The next way to earn money is by adding other consultants to your team, often called “recruiting” or “inviting.” This is because Beautycounter doesn’t encourage the high-pressure approach as some direct selling companies, and the choice is up to you if you want to support a team. Recruiting people isn’t required, but you can earn overrides for supporting, coaching, and helping others sell. It’s also an additional way to make money. As your team grows (often called your downline) and sells product, you’ll get a small commission of those sales as well. It doesn’t reduce the amount that your downline consultant earns. You start out getting 5% commission of your team’s sales and that can grow to 9-12% as you promote to new “Paid-As” titles. If you are looking for an multilevel marketing or mlm review, this post won’t compare different compensation plans since I don’t know what other companies do. But I think other companies more commonly pay you MORE on a team and less on your own sales, which is why they really push growing a team. Beautycounter is the opposite.
These are the titles with Beautycounter.
While you make the most on your own sales (Personal Volume), as you build a team, the paycheck commission overrides can grow. As you mentor your team, you’ll help them grow their own business and promote to new Paid As titles as well. You earn a bonus as that happens and you make a higher commission on their sales. Essentially, as you help grow more leaders, you get paid more since it takes more work.
I’ll vouch for this – as my team has grown, I spend a LOT of time helping my team. I have 1:1 coaching calls, I host team calls, I help them troubleshoot, I answer questions on Voxer, etc. It makes sense that I earn a commission from my team because I help them grow their own business. (I addressed this in my Beautycounter Consultant FAQs post, but it’s similar to a manager in Corporate America getting a bigger bonus when his/her team hits their goals.)
As a Consultant, we focus on education – education around how their products are different and why personal care products in the U.S. need more safety regulation. They also are leaders in advocating for change in the entire beauty industry to get safer products into the hands of everyone. If we can change the industry and the requirements around what ingredients are and are not allowed, we can impact even more lives.
And, on top of that, their products are just GOOD. They work. And being able to help other women finally get clear skin, feel better about aging or have a simple makeup routine that makes them feel more confident is very personally rewarding!
These are a few photos from a trip I got to take with other Beautycounter leaders. They’ve become some of my favorite people ever.
The primary business model for Beautycounter is direct to consumer, and most of the sales are person-to-person through Consultants. That means that as an independent consultant, you earn a commission on anything you sell (similar to a real estate agent getting a commission when they sell a house).
You also have the option to grow and mentor a team and make a smaller commission on their sales.
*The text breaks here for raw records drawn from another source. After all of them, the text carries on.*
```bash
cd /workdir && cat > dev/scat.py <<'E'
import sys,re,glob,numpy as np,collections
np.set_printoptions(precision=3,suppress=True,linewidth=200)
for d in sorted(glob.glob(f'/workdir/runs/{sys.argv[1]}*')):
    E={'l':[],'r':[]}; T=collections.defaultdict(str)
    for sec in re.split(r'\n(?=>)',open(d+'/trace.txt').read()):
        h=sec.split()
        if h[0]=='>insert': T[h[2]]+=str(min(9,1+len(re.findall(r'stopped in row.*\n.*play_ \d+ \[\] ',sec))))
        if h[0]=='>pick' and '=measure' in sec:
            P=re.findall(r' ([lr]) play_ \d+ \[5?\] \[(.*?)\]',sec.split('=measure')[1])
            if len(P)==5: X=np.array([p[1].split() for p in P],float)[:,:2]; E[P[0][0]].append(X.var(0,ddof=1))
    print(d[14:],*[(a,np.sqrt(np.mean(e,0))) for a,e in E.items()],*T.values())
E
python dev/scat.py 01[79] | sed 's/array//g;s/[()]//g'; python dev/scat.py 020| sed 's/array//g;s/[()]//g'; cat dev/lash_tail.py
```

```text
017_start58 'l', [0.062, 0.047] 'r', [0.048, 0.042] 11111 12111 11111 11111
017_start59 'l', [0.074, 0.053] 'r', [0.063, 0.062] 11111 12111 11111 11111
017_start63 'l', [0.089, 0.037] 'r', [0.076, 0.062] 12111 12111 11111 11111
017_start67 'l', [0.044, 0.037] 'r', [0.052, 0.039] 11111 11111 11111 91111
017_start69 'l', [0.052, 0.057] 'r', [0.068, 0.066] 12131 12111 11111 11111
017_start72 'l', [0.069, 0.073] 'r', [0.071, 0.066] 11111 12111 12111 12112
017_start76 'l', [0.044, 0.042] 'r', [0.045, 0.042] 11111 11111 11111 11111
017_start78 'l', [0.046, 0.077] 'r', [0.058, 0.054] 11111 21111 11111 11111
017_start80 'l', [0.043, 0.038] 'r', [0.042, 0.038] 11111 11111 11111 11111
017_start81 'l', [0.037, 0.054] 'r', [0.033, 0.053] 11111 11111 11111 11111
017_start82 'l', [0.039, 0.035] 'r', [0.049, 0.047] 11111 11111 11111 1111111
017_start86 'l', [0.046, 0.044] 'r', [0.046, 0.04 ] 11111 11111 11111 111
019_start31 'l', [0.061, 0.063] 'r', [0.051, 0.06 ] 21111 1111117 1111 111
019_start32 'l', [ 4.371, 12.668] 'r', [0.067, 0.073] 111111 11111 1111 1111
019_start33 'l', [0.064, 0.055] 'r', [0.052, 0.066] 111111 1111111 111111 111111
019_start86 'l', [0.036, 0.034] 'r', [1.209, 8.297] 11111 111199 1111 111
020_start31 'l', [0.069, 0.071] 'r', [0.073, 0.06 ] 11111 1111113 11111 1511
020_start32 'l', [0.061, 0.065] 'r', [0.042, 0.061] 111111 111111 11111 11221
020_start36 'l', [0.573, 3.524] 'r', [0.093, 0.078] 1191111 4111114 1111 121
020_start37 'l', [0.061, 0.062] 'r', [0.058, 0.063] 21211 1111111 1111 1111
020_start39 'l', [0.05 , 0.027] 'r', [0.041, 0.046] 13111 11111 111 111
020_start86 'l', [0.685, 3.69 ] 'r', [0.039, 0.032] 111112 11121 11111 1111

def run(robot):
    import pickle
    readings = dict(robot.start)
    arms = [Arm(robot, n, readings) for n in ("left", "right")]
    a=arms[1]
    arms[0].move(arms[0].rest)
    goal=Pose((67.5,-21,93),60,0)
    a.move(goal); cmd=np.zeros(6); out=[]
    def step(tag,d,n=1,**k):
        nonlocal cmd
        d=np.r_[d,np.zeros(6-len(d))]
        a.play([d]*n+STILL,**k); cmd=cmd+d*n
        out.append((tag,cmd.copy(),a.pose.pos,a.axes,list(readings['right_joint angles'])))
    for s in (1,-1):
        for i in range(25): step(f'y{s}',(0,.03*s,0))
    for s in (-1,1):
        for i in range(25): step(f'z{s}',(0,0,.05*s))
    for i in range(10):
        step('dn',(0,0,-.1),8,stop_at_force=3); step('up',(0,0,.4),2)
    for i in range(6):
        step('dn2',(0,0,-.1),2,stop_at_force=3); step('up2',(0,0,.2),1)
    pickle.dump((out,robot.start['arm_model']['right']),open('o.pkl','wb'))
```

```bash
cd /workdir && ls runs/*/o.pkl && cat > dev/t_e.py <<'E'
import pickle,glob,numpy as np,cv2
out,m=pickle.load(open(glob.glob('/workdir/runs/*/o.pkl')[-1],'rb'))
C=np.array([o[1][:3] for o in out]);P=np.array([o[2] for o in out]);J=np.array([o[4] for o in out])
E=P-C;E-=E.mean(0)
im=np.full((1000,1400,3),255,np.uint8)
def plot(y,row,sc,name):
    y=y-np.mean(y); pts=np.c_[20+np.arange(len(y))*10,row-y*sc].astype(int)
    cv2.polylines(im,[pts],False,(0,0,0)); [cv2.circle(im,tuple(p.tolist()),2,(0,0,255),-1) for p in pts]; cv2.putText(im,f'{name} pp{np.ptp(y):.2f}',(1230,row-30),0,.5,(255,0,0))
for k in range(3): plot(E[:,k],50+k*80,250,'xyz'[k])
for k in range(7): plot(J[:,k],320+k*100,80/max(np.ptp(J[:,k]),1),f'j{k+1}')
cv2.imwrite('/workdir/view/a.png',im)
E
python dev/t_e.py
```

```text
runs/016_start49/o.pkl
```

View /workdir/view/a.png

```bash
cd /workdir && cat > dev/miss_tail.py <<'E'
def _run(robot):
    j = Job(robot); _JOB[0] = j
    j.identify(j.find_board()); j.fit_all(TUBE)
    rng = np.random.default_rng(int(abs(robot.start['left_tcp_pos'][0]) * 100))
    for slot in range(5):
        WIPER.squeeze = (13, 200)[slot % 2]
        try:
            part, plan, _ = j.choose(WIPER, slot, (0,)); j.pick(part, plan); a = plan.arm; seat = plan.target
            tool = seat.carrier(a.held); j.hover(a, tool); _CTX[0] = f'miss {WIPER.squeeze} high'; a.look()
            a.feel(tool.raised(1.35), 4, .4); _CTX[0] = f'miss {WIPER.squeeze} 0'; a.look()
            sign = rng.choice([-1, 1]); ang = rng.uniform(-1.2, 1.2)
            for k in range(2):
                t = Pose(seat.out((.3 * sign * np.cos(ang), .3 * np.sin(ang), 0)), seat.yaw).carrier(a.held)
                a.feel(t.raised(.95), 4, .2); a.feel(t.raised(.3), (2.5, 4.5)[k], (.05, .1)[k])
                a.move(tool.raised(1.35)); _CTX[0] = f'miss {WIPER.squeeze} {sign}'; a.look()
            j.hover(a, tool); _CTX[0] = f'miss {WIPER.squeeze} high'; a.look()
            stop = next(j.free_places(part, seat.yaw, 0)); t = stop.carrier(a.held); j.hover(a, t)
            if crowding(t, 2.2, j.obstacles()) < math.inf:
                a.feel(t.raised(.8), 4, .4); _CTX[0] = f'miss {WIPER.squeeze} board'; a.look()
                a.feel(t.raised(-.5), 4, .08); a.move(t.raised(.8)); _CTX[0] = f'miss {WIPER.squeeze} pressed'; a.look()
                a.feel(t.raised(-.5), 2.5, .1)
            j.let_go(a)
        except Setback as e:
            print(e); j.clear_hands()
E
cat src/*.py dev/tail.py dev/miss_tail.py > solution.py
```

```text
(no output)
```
How much you earn can vary a lot, and there is great information about how much a typical Consultant makes at each level here: www.beautycounter.com/ids. Most Consultants spend only a few hours a week selling, but those who advance to higher Titles earn more, as I shared.
And I honestly don’t think I could pick a favorite since I’m so grateful for each aspect of this business. I also like working for a company that is recognized for its leadership and innovation by Fast Company and the NY Times. They also get recognized by the press for their high performing products (e.g. WWD, Mind Body Green, Elle, Zoe Report, I could go on!) Beautycounter is also a certified B-Corp.
And it’s pretty cool that the company is seen as such a leader in safer beauty, that Beautycounter CEO was invited to testify before Congress on the need for regulatory change in the personal care safety industry.
When you’re deciding to join as a Consultant, I think it’s important to think about all the aspects and what you’d enjoy most! It’s different for everyone.
First, keep in mind that earnings with Beautycounter may vary significantly. Earnings depend on many factors and not all Consultants will earn money. Relevant factors include each Consultant’s time dedicated to selling/mentoring and their unique circumstances. To see more about the earnings and costs of Beautycounter Consultants, check out the 2019 Income Disclosure Statement at www.beautycounter.com/ids. In 2020, the average Beautycounter Consultant earned $1,861 in the U.S. before expenses. In Canada, the typical Consultant earned between 0-$1000, excluding income from the retail sales of products.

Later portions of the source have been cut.